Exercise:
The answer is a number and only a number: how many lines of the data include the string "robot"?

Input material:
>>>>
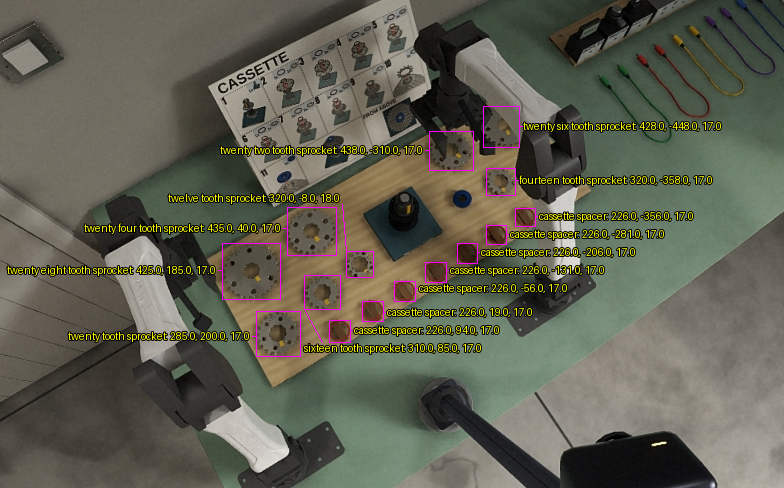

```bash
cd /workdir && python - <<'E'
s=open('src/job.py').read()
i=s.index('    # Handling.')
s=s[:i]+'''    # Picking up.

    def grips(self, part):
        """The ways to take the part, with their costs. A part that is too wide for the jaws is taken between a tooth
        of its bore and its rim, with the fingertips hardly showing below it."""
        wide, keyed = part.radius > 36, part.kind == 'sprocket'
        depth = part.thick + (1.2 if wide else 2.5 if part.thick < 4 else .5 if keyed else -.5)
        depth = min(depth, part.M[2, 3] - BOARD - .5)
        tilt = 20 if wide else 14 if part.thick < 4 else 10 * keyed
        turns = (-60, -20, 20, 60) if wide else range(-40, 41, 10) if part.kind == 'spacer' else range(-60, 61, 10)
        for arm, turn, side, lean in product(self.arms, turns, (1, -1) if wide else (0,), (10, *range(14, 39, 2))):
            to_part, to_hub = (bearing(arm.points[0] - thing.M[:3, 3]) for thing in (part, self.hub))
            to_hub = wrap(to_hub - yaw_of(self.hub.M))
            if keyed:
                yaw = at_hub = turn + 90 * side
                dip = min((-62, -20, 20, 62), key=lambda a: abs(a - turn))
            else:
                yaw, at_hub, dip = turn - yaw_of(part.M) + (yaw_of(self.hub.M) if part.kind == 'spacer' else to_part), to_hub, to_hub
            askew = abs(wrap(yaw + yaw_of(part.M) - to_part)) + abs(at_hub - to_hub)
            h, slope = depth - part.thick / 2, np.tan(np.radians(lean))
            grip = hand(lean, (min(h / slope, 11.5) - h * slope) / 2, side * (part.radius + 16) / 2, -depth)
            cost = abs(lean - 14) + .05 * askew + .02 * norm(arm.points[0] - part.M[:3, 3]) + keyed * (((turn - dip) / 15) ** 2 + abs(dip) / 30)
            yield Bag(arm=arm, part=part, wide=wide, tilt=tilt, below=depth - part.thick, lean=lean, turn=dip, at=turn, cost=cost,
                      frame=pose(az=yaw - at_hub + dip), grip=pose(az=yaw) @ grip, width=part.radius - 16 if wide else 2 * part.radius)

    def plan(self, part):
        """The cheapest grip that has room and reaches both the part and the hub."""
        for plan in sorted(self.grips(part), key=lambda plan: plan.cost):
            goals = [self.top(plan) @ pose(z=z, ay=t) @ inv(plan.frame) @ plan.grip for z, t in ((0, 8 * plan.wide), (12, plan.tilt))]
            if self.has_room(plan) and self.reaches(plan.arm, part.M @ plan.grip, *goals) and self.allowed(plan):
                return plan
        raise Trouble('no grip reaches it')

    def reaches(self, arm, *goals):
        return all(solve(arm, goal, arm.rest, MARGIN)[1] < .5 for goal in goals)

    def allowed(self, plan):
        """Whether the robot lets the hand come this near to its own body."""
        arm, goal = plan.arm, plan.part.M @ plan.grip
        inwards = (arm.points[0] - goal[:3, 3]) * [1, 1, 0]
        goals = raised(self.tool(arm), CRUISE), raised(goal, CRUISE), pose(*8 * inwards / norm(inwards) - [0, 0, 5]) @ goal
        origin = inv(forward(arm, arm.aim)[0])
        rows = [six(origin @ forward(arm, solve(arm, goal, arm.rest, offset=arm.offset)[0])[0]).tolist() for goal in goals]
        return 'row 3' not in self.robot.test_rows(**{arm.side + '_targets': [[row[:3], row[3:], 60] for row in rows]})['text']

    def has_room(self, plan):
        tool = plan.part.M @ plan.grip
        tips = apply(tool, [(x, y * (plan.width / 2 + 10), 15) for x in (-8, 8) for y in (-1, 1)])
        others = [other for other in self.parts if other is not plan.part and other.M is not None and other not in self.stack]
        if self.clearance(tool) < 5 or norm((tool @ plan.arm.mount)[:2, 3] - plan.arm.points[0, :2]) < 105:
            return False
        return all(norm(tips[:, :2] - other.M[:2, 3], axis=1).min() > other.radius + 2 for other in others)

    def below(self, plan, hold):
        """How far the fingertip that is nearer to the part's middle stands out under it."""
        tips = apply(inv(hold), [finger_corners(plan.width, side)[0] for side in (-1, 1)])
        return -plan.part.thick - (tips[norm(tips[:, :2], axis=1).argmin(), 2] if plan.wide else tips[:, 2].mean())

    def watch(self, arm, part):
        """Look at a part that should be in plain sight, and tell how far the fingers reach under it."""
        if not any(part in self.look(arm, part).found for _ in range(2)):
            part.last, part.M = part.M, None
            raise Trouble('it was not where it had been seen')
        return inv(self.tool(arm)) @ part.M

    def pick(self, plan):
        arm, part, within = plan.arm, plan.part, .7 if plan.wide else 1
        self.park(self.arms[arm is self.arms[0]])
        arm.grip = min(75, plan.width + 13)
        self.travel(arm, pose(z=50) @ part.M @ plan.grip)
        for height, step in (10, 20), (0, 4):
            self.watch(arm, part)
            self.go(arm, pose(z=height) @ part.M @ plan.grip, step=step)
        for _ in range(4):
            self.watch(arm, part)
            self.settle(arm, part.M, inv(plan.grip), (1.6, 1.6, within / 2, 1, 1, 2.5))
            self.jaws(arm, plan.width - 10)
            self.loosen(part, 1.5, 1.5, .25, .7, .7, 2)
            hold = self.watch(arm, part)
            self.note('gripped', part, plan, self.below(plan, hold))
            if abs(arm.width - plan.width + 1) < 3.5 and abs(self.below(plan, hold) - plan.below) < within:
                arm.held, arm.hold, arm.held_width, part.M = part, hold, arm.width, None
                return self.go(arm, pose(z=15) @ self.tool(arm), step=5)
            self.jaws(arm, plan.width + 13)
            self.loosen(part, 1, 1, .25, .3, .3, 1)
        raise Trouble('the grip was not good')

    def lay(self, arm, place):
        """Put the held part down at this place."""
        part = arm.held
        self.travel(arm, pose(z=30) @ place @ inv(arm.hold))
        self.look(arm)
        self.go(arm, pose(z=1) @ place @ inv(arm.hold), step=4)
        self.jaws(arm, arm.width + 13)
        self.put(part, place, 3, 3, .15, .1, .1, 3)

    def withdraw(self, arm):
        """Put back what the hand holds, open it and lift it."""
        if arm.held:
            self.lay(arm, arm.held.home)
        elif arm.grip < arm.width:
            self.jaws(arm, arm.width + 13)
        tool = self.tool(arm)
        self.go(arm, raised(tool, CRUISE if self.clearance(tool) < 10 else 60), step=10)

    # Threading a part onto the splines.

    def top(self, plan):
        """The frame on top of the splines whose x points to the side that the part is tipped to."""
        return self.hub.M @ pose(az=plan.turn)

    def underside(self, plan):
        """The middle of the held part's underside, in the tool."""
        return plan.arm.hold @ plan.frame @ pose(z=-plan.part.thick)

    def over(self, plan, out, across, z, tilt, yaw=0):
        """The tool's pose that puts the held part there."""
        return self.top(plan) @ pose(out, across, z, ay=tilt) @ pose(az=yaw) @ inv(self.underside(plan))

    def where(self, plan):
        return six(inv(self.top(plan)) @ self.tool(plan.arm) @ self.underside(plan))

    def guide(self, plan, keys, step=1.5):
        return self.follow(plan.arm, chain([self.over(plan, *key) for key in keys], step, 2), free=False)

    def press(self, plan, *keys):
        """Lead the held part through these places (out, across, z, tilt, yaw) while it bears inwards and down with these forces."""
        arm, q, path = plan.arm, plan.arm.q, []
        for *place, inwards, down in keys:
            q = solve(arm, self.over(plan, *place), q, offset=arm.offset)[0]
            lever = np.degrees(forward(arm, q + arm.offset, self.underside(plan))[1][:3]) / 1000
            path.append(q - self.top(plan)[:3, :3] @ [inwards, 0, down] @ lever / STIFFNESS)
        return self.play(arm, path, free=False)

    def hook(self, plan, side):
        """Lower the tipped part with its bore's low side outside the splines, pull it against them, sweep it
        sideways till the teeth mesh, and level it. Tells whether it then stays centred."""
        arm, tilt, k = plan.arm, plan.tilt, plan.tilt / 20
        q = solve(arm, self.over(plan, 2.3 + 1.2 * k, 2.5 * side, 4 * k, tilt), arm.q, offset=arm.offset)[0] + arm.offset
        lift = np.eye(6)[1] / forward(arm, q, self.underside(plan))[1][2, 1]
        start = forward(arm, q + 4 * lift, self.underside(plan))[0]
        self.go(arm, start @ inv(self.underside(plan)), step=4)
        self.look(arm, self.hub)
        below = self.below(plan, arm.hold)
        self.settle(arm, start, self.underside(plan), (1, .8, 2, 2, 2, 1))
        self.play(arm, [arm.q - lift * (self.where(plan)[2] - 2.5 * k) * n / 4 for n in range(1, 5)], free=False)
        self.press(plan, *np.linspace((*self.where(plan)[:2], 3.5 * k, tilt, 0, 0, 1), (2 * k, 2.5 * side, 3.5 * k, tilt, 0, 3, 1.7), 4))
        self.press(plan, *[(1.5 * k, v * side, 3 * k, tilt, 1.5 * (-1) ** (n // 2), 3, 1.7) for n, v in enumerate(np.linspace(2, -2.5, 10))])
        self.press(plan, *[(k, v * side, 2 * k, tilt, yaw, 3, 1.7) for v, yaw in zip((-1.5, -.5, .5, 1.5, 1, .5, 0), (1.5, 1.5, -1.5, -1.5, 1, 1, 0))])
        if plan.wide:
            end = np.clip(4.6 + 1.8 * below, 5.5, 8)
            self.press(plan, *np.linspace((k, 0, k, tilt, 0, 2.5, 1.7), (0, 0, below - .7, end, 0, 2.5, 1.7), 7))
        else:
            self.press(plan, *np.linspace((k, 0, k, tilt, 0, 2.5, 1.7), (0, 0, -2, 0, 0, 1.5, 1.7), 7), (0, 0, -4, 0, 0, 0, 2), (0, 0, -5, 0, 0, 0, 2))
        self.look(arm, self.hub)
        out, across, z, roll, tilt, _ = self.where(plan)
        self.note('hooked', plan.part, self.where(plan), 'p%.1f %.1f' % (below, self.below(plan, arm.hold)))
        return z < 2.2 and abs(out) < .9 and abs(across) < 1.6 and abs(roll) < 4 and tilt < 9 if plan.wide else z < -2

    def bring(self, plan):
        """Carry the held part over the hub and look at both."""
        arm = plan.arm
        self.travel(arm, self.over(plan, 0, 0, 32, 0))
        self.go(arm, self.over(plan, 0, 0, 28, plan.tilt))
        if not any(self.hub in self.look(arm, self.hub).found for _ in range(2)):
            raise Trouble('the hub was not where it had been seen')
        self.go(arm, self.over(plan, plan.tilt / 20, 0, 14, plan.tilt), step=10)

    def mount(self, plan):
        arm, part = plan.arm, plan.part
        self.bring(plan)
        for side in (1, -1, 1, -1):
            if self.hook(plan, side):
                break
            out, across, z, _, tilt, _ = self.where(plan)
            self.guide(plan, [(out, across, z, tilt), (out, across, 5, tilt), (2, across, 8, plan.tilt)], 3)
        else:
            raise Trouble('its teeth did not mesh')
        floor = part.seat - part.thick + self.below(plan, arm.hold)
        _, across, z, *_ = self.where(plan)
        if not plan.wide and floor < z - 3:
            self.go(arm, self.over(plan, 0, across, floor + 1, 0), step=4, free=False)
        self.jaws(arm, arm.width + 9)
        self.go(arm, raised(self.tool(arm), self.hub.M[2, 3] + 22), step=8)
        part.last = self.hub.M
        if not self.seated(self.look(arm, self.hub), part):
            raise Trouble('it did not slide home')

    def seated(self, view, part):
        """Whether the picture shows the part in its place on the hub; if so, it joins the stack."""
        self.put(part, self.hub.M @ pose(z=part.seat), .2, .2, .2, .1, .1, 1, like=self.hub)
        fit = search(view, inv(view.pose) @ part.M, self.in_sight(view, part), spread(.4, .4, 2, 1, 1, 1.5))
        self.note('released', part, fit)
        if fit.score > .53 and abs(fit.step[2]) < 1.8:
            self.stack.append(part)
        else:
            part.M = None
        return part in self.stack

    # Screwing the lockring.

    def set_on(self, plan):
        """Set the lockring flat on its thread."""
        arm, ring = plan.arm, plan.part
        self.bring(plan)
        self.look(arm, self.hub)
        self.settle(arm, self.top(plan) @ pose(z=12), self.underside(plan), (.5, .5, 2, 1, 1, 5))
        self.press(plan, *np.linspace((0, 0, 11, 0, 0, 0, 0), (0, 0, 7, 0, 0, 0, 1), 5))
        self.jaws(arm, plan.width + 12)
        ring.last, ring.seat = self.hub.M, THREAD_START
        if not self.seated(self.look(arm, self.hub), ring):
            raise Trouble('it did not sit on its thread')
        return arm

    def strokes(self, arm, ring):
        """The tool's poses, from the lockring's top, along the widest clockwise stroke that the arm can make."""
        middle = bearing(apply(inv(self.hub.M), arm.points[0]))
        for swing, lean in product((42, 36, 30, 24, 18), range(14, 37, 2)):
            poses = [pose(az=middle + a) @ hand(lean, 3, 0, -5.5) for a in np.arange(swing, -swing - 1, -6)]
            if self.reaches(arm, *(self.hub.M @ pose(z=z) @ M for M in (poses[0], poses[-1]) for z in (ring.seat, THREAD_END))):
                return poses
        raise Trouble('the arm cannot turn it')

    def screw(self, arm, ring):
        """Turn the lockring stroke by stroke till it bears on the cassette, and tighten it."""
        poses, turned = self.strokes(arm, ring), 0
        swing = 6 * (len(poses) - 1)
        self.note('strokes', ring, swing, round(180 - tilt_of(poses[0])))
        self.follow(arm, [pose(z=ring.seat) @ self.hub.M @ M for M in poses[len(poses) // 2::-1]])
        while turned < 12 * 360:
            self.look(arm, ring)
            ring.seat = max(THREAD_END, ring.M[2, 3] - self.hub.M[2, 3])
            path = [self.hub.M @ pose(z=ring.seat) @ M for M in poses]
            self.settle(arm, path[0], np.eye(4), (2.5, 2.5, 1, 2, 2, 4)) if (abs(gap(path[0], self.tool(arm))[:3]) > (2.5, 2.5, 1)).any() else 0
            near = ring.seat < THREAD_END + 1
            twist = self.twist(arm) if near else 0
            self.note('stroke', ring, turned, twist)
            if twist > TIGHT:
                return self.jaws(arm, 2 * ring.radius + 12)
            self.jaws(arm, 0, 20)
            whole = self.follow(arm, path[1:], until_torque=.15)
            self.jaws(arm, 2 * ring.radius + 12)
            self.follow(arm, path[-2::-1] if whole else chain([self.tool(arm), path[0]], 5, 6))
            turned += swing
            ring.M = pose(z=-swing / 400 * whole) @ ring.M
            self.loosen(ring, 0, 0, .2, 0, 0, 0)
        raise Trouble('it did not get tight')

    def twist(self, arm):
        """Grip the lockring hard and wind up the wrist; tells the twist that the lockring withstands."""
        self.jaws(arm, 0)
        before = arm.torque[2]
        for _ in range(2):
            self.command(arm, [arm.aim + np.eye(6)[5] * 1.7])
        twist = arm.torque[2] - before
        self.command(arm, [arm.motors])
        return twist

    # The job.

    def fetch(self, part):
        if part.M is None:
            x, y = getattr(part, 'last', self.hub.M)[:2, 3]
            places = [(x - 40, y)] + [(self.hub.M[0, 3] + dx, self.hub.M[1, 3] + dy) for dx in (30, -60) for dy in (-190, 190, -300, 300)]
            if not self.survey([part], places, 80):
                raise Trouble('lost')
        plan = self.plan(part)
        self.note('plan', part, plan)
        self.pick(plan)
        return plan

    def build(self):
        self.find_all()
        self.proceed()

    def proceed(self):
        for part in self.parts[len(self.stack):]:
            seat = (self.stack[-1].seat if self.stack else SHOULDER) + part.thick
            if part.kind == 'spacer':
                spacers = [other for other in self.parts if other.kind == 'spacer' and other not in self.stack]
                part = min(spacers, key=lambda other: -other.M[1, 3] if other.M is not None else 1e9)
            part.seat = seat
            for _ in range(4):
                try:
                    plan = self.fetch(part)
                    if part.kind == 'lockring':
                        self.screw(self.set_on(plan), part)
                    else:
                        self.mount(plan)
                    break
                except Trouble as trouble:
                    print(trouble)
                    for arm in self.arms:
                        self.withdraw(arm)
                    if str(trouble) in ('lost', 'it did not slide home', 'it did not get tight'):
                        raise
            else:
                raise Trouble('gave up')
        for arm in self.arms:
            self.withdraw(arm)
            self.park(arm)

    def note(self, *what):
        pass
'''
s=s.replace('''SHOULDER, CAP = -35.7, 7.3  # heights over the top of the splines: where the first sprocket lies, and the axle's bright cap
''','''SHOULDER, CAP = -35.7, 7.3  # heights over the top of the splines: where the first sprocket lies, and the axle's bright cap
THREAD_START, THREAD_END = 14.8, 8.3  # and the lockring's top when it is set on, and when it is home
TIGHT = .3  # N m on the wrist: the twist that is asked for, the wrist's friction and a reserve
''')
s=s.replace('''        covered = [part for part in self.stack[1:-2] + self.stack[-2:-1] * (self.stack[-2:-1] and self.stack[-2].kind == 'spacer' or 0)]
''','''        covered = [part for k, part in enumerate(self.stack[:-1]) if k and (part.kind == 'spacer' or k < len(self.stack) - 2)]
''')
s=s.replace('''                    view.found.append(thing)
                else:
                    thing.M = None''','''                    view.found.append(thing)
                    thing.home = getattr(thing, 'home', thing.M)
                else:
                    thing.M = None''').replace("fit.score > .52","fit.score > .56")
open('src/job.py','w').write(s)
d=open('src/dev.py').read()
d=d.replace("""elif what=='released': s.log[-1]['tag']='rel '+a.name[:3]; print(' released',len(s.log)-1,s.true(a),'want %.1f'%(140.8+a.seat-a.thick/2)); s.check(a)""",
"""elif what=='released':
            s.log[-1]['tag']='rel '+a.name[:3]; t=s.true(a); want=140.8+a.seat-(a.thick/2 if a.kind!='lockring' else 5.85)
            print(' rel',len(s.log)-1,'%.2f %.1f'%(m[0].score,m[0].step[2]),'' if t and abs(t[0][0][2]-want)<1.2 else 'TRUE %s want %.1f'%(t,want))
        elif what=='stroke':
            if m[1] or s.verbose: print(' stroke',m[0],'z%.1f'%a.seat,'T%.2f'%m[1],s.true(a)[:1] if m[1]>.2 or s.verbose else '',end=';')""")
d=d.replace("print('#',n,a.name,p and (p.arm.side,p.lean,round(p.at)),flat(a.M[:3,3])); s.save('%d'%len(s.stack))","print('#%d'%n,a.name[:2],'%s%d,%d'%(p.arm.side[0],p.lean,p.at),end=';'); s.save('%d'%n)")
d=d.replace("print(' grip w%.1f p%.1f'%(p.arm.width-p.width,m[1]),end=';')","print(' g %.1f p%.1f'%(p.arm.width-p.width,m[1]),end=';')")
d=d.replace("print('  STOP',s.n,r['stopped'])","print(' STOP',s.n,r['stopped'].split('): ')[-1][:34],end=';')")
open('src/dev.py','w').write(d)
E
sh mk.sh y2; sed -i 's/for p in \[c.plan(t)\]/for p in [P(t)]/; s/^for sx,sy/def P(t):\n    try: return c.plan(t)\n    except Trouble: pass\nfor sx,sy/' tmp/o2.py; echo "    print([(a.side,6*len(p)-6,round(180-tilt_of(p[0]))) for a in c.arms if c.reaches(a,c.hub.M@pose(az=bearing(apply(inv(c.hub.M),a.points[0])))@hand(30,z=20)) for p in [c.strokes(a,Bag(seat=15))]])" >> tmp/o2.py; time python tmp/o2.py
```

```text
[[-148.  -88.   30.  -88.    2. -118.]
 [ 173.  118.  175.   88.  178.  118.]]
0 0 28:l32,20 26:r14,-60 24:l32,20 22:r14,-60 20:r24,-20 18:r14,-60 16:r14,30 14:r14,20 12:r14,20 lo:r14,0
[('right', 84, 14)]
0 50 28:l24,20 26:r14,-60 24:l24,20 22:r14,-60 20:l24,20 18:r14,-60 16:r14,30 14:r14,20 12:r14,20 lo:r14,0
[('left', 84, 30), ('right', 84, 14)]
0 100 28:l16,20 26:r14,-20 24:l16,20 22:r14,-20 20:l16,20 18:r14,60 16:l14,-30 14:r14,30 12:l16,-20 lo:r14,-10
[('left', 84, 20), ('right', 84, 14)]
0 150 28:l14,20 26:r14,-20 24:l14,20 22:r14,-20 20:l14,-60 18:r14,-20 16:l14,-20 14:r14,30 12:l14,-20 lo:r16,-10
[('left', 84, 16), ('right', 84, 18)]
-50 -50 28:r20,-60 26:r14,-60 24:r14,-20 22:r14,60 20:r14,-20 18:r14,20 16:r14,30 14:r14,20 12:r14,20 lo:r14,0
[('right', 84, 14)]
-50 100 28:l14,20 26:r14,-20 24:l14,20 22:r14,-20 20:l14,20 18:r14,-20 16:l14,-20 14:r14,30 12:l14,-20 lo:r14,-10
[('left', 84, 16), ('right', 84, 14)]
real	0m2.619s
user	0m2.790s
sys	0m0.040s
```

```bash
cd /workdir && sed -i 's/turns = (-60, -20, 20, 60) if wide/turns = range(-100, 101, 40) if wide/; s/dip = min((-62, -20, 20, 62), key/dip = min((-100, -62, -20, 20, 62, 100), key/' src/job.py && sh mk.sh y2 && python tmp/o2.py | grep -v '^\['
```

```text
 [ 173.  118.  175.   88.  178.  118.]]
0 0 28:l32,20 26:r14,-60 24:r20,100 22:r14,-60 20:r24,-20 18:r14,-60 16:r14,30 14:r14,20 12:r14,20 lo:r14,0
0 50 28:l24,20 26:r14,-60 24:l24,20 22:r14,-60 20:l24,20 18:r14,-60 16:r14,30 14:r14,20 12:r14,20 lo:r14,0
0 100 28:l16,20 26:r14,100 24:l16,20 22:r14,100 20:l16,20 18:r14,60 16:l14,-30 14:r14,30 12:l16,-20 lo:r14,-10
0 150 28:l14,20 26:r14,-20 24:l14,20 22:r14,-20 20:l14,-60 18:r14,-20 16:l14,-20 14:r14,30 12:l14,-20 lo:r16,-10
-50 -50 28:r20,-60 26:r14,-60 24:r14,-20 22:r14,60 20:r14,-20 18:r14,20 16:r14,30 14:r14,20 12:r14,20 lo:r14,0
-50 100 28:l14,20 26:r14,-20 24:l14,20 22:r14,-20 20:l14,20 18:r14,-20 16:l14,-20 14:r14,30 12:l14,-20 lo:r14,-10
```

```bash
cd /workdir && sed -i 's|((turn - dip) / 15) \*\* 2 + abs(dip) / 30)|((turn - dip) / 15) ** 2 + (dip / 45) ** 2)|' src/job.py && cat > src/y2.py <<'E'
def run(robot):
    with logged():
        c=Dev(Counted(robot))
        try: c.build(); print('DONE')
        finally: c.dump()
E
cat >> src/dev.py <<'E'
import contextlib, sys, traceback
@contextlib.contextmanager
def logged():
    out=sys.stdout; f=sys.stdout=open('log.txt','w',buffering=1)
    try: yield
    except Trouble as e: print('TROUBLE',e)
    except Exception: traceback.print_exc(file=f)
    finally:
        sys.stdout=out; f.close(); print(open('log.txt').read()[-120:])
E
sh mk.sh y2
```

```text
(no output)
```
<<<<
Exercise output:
4